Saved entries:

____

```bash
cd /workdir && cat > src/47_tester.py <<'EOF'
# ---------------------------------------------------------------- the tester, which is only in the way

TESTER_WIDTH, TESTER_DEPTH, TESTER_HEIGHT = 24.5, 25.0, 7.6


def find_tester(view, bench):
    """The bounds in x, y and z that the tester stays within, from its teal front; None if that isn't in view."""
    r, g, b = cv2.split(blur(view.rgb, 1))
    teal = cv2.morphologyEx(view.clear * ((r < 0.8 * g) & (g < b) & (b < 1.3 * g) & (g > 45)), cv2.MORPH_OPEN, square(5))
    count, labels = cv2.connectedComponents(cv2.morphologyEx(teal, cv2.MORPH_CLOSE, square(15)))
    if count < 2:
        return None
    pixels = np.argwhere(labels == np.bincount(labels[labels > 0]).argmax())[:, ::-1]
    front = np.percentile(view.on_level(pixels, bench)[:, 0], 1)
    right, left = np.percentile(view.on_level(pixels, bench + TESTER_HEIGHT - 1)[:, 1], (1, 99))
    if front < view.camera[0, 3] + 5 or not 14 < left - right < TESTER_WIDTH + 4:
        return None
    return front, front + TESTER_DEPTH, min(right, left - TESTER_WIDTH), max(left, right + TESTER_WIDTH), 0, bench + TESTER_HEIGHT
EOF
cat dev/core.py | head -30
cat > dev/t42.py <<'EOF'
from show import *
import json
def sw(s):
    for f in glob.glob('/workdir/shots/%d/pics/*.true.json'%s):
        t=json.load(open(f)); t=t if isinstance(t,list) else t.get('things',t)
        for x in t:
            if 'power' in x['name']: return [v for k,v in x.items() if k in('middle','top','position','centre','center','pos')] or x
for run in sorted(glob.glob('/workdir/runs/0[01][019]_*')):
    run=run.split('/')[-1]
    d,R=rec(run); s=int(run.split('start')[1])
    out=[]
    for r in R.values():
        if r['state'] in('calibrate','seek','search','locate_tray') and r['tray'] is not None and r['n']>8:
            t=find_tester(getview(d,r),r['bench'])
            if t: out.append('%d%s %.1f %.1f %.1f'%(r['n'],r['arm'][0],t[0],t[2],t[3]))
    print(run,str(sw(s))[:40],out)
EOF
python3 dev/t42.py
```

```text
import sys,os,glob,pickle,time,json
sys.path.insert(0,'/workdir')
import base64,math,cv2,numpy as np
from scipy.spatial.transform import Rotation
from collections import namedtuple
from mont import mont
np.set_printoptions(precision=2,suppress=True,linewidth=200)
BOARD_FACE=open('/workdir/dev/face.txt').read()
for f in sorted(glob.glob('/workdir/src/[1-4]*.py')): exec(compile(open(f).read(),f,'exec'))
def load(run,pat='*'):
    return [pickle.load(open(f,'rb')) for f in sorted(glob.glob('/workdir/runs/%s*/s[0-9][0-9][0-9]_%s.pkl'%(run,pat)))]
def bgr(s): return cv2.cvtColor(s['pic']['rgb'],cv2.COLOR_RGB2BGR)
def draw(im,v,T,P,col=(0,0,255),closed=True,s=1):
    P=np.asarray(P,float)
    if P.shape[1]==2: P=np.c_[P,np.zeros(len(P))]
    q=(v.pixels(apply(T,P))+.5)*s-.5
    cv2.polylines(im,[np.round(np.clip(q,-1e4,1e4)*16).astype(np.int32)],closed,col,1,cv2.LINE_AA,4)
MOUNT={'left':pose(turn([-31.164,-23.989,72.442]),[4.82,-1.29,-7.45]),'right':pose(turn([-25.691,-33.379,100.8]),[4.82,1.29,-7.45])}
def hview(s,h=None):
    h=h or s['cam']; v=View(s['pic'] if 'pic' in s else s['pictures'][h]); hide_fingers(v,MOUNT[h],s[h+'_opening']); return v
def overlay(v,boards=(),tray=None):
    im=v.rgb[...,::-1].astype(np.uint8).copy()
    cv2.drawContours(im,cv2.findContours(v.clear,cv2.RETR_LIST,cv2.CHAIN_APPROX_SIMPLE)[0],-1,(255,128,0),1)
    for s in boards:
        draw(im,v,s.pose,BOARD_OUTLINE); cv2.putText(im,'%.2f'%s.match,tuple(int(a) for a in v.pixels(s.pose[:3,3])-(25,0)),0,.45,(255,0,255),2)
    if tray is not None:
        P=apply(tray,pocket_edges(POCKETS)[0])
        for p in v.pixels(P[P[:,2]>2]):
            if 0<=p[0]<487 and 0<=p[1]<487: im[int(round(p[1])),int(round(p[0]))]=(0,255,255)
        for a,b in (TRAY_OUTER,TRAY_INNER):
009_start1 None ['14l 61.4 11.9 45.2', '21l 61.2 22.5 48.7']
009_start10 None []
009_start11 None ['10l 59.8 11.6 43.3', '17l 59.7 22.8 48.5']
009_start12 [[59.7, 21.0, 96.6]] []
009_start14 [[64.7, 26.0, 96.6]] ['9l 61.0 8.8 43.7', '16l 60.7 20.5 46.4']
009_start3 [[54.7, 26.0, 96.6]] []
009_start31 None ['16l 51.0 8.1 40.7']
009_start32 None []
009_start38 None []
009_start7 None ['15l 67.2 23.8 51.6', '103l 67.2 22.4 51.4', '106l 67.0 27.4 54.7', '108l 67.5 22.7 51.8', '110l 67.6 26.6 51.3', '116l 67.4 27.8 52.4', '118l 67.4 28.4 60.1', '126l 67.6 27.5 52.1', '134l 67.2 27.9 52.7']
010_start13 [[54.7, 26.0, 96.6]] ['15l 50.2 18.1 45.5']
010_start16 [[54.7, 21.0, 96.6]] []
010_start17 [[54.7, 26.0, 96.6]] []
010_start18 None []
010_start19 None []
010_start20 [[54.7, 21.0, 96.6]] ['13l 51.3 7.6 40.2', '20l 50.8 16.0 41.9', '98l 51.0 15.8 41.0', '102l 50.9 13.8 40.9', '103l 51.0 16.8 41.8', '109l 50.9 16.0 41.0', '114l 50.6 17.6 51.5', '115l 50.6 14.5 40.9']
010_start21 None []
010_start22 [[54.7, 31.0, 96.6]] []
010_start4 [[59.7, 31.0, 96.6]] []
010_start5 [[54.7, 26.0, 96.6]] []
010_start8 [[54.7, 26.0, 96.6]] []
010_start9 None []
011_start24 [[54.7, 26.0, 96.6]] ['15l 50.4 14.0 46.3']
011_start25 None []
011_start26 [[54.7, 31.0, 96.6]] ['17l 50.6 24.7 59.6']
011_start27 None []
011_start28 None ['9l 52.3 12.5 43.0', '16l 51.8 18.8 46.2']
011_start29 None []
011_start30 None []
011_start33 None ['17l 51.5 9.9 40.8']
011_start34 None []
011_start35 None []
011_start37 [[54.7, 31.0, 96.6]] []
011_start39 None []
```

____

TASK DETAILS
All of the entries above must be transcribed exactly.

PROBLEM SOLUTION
```bash
cd /workdir && cat > src/47_tester.py <<'EOF'
# ---------------------------------------------------------------- the tester, which is only in the way

TESTER_WIDTH, TESTER_DEPTH, TESTER_HEIGHT = 24.5, 25.0, 7.6


def find_tester(view, bench):
    """The bounds in x, y and z that the tester stays within, from its teal front; None if that isn't in view."""
    r, g, b = cv2.split(blur(view.rgb, 1))
    teal = cv2.morphologyEx(view.clear * ((r < 0.8 * g) & (g < b) & (b < 1.3 * g) & (g > 45)), cv2.MORPH_OPEN, square(5))
    count, labels = cv2.connectedComponents(cv2.morphologyEx(teal, cv2.MORPH_CLOSE, square(15)))
    if count < 2:
        return None
    pixels = np.argwhere(labels == np.bincount(labels[labels > 0]).argmax())[:, ::-1]
    front = np.percentile(view.on_level(pixels, bench)[:, 0], 1)
    right, left = np.percentile(view.on_level(pixels, bench + TESTER_HEIGHT - 1)[:, 1], (1, 99))
    if front < view.camera[0, 3] + 5 or not 14 < left - right < TESTER_WIDTH + 4:
        return None
    return front, front + TESTER_DEPTH, min(right, left - TESTER_WIDTH), max(left, right + TESTER_WIDTH), 0, bench + TESTER_HEIGHT
EOF
cat dev/core.py | head -30
cat > dev/t42.py <<'EOF'
from show import *
import json
def sw(s):
    for f in glob.glob('/workdir/shots/%d/pics/*.true.json'%s):
        t=json.load(open(f)); t=t if isinstance(t,list) else t.get('things',t)
        for x in t:
            if 'power' in x['name']: return [v for k,v in x.items() if k in('middle','top','position','centre','center','pos')] or x
for run in sorted(glob.glob('/workdir/runs/0[01][019]_*')):
    run=run.split('/')[-1]
    d,R=rec(run); s=int(run.split('start')[1])
    out=[]
    for r in R.values():
        if r['state'] in('calibrate','seek','search','locate_tray') and r['tray'] is not None and r['n']>8:
            t=find_tester(getview(d,r),r['bench'])
            if t: out.append('%d%s %.1f %.1f %.1f'%(r['n'],r['arm'][0],t[0],t[2],t[3]))
    print(run,str(sw(s))[:40],out)
EOF
python3 dev/t42.py
```

```text
import sys,os,glob,pickle,time,json
sys.path.insert(0,'/workdir')
import base64,math,cv2,numpy as np
from scipy.spatial.transform import Rotation
from collections import namedtuple
from mont import mont
np.set_printoptions(precision=2,suppress=True,linewidth=200)
BOARD_FACE=open('/workdir/dev/face.txt').read()
for f in sorted(glob.glob('/workdir/src/[1-4]*.py')): exec(compile(open(f).read(),f,'exec'))
def load(run,pat='*'):
    return [pickle.load(open(f,'rb')) for f in sorted(glob.glob('/workdir/runs/%s*/s[0-9][0-9][0-9]_%s.pkl'%(run,pat)))]
def bgr(s): return cv2.cvtColor(s['pic']['rgb'],cv2.COLOR_RGB2BGR)
def draw(im,v,T,P,col=(0,0,255),closed=True,s=1):
    P=np.asarray(P,float)
    if P.shape[1]==2: P=np.c_[P,np.zeros(len(P))]
    q=(v.pixels(apply(T,P))+.5)*s-.5
    cv2.polylines(im,[np.round(np.clip(q,-1e4,1e4)*16).astype(np.int32)],closed,col,1,cv2.LINE_AA,4)
MOUNT={'left':pose(turn([-31.164,-23.989,72.442]),[4.82,-1.29,-7.45]),'right':pose(turn([-25.691,-33.379,100.8]),[4.82,1.29,-7.45])}
def hview(s,h=None):
    h=h or s['cam']; v=View(s['pic'] if 'pic' in s else s['pictures'][h]); hide_fingers(v,MOUNT[h],s[h+'_opening']); return v
def overlay(v,boards=(),tray=None):
    im=v.rgb[...,::-1].astype(np.uint8).copy()
    cv2.drawContours(im,cv2.findContours(v.clear,cv2.RETR_LIST,cv2.CHAIN_APPROX_SIMPLE)[0],-1,(255,128,0),1)
    for s in boards:
        draw(im,v,s.pose,BOARD_OUTLINE); cv2.putText(im,'%.2f'%s.match,tuple(int(a) for a in v.pixels(s.pose[:3,3])-(25,0)),0,.45,(255,0,255),2)
    if tray is not None:
        P=apply(tray,pocket_edges(POCKETS)[0])
        for p in v.pixels(P[P[:,2]>2]):
            if 0<=p[0]<487 and 0<=p[1]<487: im[int(round(p[1])),int(round(p[0]))]=(0,255,255)
        for a,b in (TRAY_OUTER,TRAY_INNER):
009_start1 None ['14l 61.4 11.9 45.2', '21l 61.2 22.5 48.7']
009_start10 None []
009_start11 None ['10l 59.8 11.6 43.3', '17l 59.7 22.8 48.5']
009_start12 [[59.7, 21.0, 96.6]] []
009_start14 [[64.7, 26.0, 96.6]] ['9l 61.0 8.8 43.7', '16l 60.7 20.5 46.4']
009_start3 [[54.7, 26.0, 96.6]] []
009_start31 None ['16l 51.0 8.1 40.7']
009_start32 None []
009_start38 None []
009_start7 None ['15l 67.2 23.8 51.6', '103l 67.2 22.4 51.4', '106l 67.0 27.4 54.7', '108l 67.5 22.7 51.8', '110l 67.6 26.6 51.3', '116l 67.4 27.8 52.4', '118l 67.4 28.4 60.1', '126l 67.6 27.5 52.1', '134l 67.2 27.9 52.7']
010_start13 [[54.7, 26.0, 96.6]] ['15l 50.2 18.1 45.5']
010_start16 [[54.7, 21.0, 96.6]] []
010_start17 [[54.7, 26.0, 96.6]] []
010_start18 None []
010_start19 None []
010_start20 [[54.7, 21.0, 96.6]] ['13l 51.3 7.6 40.2', '20l 50.8 16.0 41.9', '98l 51.0 15.8 41.0', '102l 50.9 13.8 40.9', '103l 51.0 16.8 41.8', '109l 50.9 16.0 41.0', '114l 50.6 17.6 51.5', '115l 50.6 14.5 40.9']
010_start21 None []
010_start22 [[54.7, 31.0, 96.6]] []
010_start4 [[59.7, 31.0, 96.6]] []
010_start5 [[54.7, 26.0, 96.6]] []
010_start8 [[54.7, 26.0, 96.6]] []
010_start9 None []
011_start24 [[54.7, 26.0, 96.6]] ['15l 50.4 14.0 46.3']
011_start25 None []
011_start26 [[54.7, 31.0, 96.6]] ['17l 50.6 24.7 59.6']
011_start27 None []
011_start28 None ['9l 52.3 12.5 43.0', '16l 51.8 18.8 46.2']
011_start29 None []
011_start30 None []
011_start33 None ['17l 51.5 9.9 40.8']
011_start34 None []
011_start35 None []
011_start37 [[54.7, 31.0, 96.6]] []
011_start39 None []
```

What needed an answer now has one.